It’s November thirteenth and I’ve awoken on a day so warm that my patio door is wide open and the sunlight is streaming onto my bed. I woke up here this morning bathing in the peace and quiet that is unusual for my house of six, stealing moments (ironically) to finish The Book Thief and peeking up occasionally from its pages to observe the silver streak of sea beyond my balcony and the still silhouettes of high-rise apartments on Valencia’s beaches.
It is a perfect morning. Arianna cooked breakfast for her sisters. They’ve played together happily (mostly.)
And I’m up now with a splitting headache and the feeling that I’ve been beaten up, bruised, battered.
By the book.
It intrigued me the moment I picked it up, pulled me in bit by bit and even when I thought that may be I didn’t like it, I began to love it and each character within, every rough edge and curse word, every unsettling moment and act of thievery.
It’s the first time I heard Death tell a tale. At least that I can remember. And if I had to judge Death by his reading here, I’d say I liked him and might possibly invite him to Thanksgiving in a couple weeks. He can come for the turkey.
I just took the last swallow of my coffee with four Advil after standing in a daze in my kitchen for the last hour busying myself with dishes and idle chatter.

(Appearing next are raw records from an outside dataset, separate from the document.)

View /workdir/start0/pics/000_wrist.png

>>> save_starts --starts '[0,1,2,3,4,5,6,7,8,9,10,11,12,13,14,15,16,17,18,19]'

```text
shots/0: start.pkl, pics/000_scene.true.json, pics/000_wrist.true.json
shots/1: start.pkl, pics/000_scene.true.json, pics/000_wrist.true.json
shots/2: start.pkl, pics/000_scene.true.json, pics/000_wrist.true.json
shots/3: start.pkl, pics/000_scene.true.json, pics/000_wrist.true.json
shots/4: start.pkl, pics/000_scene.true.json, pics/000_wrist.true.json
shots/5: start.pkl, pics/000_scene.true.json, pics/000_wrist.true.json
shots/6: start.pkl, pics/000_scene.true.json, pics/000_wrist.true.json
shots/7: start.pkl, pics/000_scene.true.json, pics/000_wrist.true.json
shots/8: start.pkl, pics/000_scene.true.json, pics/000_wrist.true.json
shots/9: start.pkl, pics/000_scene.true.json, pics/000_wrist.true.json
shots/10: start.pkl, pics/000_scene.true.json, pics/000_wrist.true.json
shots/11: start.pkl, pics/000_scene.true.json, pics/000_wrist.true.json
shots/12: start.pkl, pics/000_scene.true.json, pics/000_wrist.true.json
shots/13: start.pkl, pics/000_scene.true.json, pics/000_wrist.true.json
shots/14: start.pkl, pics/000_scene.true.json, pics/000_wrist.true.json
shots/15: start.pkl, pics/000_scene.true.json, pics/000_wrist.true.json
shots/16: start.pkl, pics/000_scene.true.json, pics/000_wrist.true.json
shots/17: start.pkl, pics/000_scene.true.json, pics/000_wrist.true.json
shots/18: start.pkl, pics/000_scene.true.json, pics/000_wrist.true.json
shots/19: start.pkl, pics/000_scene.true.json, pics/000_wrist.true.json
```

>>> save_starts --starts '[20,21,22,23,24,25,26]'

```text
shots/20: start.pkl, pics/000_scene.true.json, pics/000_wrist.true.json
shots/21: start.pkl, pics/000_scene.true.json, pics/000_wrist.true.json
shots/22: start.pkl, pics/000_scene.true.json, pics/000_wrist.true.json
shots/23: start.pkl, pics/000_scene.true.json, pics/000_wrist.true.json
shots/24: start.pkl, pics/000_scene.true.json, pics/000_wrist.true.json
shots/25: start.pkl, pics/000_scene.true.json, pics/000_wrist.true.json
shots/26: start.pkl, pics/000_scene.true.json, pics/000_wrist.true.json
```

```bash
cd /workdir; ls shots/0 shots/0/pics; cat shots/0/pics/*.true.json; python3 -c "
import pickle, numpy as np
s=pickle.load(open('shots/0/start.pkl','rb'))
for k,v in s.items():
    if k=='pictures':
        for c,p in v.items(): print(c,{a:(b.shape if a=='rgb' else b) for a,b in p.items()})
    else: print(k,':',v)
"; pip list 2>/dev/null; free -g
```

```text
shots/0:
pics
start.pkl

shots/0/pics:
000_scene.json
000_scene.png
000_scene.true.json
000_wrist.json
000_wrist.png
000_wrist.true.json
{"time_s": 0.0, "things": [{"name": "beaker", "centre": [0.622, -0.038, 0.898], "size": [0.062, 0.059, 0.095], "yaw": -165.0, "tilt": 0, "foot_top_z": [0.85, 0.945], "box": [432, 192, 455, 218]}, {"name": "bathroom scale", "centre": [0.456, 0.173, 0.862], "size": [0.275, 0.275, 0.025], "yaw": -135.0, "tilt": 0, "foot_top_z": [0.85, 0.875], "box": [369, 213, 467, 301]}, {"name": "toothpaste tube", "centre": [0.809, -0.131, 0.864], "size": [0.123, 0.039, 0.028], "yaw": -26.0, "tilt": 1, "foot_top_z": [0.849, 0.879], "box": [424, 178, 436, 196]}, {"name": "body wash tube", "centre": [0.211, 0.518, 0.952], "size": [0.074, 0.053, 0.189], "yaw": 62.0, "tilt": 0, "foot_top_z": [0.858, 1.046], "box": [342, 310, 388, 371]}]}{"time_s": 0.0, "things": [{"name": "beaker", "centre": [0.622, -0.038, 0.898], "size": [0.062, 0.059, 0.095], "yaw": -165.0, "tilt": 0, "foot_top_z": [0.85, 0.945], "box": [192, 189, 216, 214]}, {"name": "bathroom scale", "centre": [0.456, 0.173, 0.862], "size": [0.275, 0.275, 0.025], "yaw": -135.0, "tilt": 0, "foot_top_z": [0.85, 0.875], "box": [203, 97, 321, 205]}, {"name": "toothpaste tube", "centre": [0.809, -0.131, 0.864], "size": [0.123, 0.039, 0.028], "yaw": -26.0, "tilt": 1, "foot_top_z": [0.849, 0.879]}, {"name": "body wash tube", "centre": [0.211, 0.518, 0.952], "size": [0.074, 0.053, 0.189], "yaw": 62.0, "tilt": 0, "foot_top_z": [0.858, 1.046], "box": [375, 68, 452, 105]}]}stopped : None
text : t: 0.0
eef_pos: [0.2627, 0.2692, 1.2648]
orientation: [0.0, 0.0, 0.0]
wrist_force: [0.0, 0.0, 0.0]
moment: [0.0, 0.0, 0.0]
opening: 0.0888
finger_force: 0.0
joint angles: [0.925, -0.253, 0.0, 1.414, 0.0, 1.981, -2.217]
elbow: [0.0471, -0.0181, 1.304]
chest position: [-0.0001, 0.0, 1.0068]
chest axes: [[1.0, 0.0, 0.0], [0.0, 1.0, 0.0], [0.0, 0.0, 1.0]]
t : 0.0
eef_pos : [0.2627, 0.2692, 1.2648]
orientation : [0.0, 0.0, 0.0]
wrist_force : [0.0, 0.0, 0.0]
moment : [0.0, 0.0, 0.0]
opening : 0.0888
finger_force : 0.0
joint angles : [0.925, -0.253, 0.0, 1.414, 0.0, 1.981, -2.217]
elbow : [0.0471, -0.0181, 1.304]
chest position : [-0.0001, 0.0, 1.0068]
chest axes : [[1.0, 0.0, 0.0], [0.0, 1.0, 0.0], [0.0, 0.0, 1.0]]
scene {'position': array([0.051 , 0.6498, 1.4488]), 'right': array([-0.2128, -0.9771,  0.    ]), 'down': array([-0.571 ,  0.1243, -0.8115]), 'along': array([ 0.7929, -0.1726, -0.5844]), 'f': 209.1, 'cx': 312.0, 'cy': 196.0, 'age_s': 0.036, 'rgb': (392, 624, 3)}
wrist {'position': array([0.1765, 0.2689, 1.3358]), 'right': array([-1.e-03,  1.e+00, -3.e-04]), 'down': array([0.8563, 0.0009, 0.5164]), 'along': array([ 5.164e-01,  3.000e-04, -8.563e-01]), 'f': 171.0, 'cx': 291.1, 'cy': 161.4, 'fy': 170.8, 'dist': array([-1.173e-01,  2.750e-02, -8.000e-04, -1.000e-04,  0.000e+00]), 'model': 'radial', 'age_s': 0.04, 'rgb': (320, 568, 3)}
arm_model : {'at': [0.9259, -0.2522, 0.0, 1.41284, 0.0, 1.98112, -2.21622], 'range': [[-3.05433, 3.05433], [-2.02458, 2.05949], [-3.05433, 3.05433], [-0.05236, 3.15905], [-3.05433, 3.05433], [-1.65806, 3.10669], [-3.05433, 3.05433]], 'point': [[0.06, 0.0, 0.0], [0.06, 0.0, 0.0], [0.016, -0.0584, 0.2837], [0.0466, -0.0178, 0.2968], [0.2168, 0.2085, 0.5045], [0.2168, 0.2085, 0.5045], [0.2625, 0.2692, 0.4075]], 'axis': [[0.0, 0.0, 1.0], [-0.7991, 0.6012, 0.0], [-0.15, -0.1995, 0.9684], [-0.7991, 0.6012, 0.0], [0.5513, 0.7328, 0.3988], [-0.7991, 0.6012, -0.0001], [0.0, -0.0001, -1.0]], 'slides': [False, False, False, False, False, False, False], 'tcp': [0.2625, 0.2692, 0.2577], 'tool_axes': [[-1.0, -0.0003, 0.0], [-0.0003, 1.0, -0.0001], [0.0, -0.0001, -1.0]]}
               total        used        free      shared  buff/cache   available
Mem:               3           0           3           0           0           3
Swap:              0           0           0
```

The hour before I’d been sitting in my Spanish paradise with tears streaming freely down my face while I mourned these rough Germans in this tiny town near Munich who have long since passed if they ever existed. It’s a perspective I haven’t heard much before. A new sad twist to a tragedy that is so much bigger than any of us can actually realize. A story that makes me sad for the world, yet happy to know it. The story and the world.
Death’s last line. “I am haunted by humans.”
I am too. And by this book. Which battered me with words and a story and a truth.
Powerful words. Powerful ideas. This book is one to read and lend and recommend, then read again.